The MacArthur Foundation's criteria for the awards, popularly known as "genius grants," include exceptional creativity and promise for important future advances based on a track record of significant accomplishment. The unusual level of independence afforded to the Fellows underscores the spirit of freedom intrinsic to creative endeavors.

"The new MacArthur Fellows illustrate our conviction that talented individuals, free to follow their insights and instincts, will make a difference in shaping the future," said Daniel J. Socolow, the director of the MacArthur Fellows Program. "As individuals, each is highly focused, tenacious, and creative. As a group, the new MacArthur Fellows are bold and risk-taking people changing our landscape and advancing our possibilities."

Candidates are nominated, evaluated and selected through a rigorous and confidential process. There are no restrictions on how the award funds are used.

When she found out she had won, "I was stunned," Olopade said. She was just beginning a meeting with her research team when her cell phone rang. The caller asked her to call back as soon as she was alone. When she did, he explained about the prize, "and it just got nicer and nicer," she said. Then she had to go back to the lab, pretend nothing had happened and finish the meeting without spilling the news.

"This will make a big difference," Olopade said. "It will enable us to go back and forth from Nigeria much more often and to spread out into more countries. African genetics are so complex, so diverse. This will bring us a much bigger picture of the role of genetics, environment, and culture in this disease."

Olopade grew up in Nigeria, retains close ties with cancer specialists there, and returns frequently to teach, for research, and to visit. She received her MD in 1980 from the University of Ibadan, Nigeria, and served as a medical officer at the Nigerian Navy Hospital in Lagos. In 1986, she completed an internship and residency at the Cook County Hospital, in Chicago, and trained in hematology and oncology as a postdoctoral fellow (1987-1991) at the University of Chicago, where she has been on the faculty since 1991.

Olopade has received many honors including the University of Ibadan Sir Samuel Manuwa Gold Medal for Excellence in the Clinical Sciences in 1980, the Association for Brain Tumor Research/Ellen Ruth Lebow Fellowship in 1990, the American Society for Clinical Oncology Young Investigator Award in 1991, and the James S. McDonnell Foundation Scholar Award in 1992 and the Doris Duke Distinguished Clinical Scientist Award in 2000. In 2003, she received the "Phenomenal Woman Award" in recognition of her work within the African-American community. She received the Heroes in Healthcare award from the Access Community Network in 2005.

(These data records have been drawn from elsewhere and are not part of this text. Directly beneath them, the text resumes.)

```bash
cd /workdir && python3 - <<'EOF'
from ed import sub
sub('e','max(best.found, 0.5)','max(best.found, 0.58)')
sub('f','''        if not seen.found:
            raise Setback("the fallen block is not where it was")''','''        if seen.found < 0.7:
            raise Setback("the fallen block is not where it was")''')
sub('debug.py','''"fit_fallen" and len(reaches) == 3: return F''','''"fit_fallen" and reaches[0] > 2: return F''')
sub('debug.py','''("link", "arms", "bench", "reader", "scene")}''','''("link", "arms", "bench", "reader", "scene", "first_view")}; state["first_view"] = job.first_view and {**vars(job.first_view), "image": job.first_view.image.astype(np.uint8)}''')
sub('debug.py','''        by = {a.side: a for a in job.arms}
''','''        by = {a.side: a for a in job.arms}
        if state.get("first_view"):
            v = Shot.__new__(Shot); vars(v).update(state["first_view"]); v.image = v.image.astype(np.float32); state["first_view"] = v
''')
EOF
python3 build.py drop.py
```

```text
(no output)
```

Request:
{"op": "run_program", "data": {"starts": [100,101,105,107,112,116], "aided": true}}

Olopade, known by friends and colleagues as Funmi (FOON-me), is married to Dr. Christopher Sola Olopade, a physician at the University of Illinois at Chicago who specializes in the treatment of asthma and sleep disorders. They have three children and live near the University of Chicago in the Hyde Park-Kenwood neighborhood.

As one of the nation's largest private philanthropic foundations, the MacArthur Foundation has awarded more than $3 billion in grants since it began operations in 1978. Today it has assets of approximately $5 billion. Through the support it provides, the Foundation fosters the development of new knowledge, nourishes individual creativity, strengthens institutions, participates in the formation of effective policy, and provides information to the public, primarily through support for public interest media. Annual grantmaking totals approximately $175 million. The Foundation is named for John D. MacArthur (1897-1978), who developed and owned Bankers Life and Casualty Company and other businesses, as well as considerable property in Florida and New York.